Кроме всего прочего, по просьбе Гитлера мне предстояло спроектировать площадь перед Большим дворцом. К тому же я занимался зданием министерства Геринга и Южным вокзалом. Более чем достаточно, если вспомнить еще и о проектировании комплекса для нюрнбергских партийных съездов. Но поскольку на все эти проекты отводилось десятилетие, я справился бы, передав разработку технических деталей десятку своих сотрудников. Я вполне мог контролировать работу бюро такого размера. Мое частное бюро располагалось на Линденаллее в Западном округе рядом с площадью Адольфа Гитлера, бывшей площадью Рейхсканцлера, однако с обеда до поздней ночи я, как правило, работал в официальной конторе на Паризерплац. Здесь я распределял главные заказы между теми, кого считал лучшими немецкими архитекторами. Паулю Бонатцу, спроектировавшему множество мостов, я отдал первоочередной заказ – здание главного командования военно-морскими силами, и этот грандиозный проект очень понравился Гитлеру. Герману Бестельмейеру была поручена новая городская ратуша, Вильгельму Крайсу – здание главного командования сухопутными силами, Дворец солдатской славы и музеи. Петеру Беренсу, наставнику Вальтера Гропиуса и Миса ван дер Роэ, давно работавшему на электрическую компанию АЕГ, доверили новое административное здание фирмы на большом проспекте. Последнее назначение вызвало резкие возражения Розенберга и его ближайших помощников по культуре: они пришли в ярость, узнав, что предвестнику архитектурного радикализма дозволено увековечить свое имя на «улице фюрера». Однако Гитлер, высоко ценивший построенное в Ленинграде (еще в бытность его Санкт-Петербургом) немецкое посольство, поддержал мое решение. Несколько раз я убеждал моего учителя Тессенова принять участие в конкурсах, но он не желал отказываться от своего простого провинциального «ремесленного» стиля и упрямо сопротивлялся искушению проектировать монументальные здания.
К созданию скульптур я привлекал главным образом Йозефа Торака и Арно Брекера, ученика Майоля, а в 1943 году Брекер выступил посредником в приобретении скульптуры Майоля для Груневальда.
Историки (например, Тревор-Ропер, Фест и Буллок) отмечали, что в личном общении я избегал контактов в партии.

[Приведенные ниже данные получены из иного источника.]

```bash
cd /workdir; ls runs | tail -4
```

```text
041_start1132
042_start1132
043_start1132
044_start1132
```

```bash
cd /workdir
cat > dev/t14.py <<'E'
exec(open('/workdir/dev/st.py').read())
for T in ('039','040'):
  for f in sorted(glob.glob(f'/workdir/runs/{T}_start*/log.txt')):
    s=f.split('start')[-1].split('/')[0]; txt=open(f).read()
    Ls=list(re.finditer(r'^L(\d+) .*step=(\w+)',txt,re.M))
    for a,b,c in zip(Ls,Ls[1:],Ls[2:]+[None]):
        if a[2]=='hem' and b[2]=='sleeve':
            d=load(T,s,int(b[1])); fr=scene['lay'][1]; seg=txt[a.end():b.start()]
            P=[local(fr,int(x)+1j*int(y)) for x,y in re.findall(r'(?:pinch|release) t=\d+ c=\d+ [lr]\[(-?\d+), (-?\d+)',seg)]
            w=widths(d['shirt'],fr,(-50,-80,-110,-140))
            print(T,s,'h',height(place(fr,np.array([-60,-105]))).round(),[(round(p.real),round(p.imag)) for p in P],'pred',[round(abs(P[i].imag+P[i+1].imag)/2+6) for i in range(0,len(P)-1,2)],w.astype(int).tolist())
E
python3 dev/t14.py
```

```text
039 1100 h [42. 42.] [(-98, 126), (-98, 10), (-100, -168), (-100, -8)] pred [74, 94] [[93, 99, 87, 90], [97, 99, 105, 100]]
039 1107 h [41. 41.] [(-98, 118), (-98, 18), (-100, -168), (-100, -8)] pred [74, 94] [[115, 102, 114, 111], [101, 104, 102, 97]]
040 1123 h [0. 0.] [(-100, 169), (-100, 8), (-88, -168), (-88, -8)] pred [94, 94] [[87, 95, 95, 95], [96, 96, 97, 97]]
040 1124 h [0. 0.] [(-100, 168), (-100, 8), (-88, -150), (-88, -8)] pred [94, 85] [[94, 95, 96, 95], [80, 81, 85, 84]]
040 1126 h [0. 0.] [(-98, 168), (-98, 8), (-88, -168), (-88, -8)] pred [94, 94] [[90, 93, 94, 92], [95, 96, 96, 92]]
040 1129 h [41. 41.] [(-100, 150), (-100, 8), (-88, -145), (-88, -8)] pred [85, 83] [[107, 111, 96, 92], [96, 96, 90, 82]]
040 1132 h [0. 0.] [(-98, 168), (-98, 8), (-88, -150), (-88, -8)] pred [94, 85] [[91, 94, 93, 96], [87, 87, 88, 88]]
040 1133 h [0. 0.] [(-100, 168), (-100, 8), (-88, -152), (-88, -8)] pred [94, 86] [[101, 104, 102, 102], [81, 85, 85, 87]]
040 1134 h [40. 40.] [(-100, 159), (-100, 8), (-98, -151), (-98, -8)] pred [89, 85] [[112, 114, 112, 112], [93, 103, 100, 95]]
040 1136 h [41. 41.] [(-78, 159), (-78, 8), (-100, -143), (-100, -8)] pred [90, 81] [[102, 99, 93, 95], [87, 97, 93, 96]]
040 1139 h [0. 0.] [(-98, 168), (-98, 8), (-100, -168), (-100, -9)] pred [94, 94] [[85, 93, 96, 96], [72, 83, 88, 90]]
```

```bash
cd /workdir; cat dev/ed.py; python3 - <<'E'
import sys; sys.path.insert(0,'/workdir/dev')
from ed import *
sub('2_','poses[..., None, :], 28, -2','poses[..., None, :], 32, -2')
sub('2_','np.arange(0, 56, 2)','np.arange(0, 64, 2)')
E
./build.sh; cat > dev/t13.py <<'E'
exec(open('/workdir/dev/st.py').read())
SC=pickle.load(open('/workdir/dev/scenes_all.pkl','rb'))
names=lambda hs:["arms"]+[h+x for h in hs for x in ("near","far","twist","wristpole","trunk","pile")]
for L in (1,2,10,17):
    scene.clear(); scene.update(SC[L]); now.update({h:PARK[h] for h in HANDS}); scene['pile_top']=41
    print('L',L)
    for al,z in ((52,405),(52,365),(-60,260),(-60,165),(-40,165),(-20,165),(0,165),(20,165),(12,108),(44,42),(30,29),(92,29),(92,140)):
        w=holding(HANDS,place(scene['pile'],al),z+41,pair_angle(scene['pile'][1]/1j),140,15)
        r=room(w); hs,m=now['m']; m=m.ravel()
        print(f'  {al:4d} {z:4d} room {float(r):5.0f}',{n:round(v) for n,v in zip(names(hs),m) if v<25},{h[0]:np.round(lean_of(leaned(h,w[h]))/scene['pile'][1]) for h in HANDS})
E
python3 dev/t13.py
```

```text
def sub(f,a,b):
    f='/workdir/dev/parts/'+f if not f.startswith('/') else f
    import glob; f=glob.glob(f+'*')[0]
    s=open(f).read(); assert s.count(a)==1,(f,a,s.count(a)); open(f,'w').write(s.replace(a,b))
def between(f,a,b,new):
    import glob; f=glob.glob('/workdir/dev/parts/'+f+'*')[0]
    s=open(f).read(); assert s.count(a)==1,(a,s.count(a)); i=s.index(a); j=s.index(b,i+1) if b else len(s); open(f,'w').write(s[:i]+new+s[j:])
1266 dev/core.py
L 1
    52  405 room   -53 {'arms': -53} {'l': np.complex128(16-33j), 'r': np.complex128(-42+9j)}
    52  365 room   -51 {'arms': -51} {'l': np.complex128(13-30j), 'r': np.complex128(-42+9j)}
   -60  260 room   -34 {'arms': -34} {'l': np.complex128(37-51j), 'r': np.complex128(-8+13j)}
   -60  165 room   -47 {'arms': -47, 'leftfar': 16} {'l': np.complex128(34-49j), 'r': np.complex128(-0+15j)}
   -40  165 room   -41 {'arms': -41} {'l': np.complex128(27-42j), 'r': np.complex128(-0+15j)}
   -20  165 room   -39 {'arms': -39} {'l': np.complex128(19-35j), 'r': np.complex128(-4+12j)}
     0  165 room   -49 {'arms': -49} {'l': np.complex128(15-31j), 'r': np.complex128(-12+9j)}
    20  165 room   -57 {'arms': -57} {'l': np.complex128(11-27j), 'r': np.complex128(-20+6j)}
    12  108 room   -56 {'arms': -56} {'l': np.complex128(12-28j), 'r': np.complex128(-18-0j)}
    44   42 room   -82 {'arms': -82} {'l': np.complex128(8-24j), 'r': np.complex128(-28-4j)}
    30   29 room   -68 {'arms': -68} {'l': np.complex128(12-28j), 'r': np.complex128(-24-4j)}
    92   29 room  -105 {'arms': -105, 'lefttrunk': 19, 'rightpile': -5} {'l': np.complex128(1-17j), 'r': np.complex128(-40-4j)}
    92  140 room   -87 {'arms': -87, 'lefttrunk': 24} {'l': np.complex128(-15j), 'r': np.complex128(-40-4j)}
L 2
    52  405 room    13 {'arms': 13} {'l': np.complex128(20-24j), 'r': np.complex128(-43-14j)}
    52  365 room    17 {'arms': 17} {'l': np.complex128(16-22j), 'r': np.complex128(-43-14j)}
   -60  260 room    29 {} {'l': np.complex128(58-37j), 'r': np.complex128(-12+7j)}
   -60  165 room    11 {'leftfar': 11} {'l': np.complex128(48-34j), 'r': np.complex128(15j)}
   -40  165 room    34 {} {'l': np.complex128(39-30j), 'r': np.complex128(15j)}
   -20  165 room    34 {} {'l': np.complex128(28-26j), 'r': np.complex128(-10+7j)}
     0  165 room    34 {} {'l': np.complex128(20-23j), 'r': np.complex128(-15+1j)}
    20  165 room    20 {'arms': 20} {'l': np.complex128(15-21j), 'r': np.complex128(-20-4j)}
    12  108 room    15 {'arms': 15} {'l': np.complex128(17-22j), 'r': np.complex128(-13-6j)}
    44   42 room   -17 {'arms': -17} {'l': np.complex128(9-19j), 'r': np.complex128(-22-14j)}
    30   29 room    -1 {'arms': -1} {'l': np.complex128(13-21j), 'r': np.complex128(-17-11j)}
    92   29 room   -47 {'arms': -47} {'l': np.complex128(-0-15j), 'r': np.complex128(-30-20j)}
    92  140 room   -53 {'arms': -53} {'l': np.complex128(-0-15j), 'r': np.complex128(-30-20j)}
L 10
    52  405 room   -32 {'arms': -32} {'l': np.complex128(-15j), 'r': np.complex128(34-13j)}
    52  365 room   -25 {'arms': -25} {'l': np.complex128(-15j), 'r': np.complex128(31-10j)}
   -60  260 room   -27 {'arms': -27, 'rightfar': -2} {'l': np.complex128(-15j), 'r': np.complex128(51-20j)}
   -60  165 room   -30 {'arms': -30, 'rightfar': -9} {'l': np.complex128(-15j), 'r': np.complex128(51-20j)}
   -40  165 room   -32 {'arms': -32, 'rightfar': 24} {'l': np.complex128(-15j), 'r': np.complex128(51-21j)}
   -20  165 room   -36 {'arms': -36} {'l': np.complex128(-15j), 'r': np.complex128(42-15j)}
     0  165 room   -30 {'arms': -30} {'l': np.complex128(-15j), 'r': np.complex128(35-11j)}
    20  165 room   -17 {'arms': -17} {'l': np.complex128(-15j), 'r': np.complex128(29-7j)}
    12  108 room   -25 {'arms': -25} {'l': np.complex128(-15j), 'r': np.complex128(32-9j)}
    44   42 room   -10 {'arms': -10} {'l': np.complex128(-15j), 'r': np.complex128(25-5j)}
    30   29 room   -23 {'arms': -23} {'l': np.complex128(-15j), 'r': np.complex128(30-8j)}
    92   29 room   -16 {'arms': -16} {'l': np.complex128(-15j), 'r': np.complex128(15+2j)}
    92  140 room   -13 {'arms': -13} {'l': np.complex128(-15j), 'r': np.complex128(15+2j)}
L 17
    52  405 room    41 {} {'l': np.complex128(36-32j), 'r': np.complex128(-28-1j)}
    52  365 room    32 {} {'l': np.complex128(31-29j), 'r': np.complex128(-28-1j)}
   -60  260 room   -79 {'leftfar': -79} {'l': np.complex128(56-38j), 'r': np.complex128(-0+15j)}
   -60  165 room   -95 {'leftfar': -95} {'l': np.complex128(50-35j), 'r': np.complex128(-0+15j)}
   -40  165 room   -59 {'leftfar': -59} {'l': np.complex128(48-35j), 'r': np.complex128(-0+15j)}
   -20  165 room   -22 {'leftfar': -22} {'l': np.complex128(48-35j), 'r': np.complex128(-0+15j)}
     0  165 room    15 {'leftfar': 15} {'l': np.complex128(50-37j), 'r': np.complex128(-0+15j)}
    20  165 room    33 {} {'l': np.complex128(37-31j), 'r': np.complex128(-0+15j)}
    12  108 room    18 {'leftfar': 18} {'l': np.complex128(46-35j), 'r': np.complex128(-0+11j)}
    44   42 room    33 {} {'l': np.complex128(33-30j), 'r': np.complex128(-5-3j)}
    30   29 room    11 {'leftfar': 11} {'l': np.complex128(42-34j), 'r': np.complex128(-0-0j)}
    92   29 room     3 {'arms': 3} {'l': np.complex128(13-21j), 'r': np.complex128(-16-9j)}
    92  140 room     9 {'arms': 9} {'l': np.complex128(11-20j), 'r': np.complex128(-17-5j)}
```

К этому могу добавить, что и партийные шишки сторонились меня, поскольку считали выскочкой, но чувства всяких рейхсляйтеров и гауляйтеров меня не интересовали, ведь сам Гитлер всецело доверял мне. Кроме Карла Ханке, «открывшего» меня, я ни с кем не приятельствовал, ни один из партийных функционеров не бывал в моем доме. Я подружился с художниками, которым давал заказы, и их друзьями. В Берлине, когда удавалось выкроить время для дружеского общения, я проводил часы досуга с Арно Брекером и Вильгельмом Крайсом, часто виделся с пианистом Вильгельмом Кемпфом. В Мюнхене моими друзьями стали Йозеф Торак и художник Герман Каспар, которого вечерами очень редко удавалось удержать от громкого провозглашения монархических пристрастий.
Я также сохранил близкие отношения со своим первым клиентом, доктором Робертом Франком, для которого перестраивал особняк в 1933 году, еще до того, как стал работать на Гитлера и Геббельса. Особняк Франка располагался километрах в 130 от Берлина, и я часто проводил там с семьей субботы и воскресенья. До 1933 года Франк был генеральным директором прусских электростанций, но после прихода к власти нацистов был смещен со своего поста и с тех пор жил уединенно. От случавшихся время от времени нападок со стороны партии его защищала дружба со мной. В 1945 году я доверил ему свою семью – здесь, в Шлезвиге, они находились так далеко от эпицентра катастрофы, насколько это было возможно.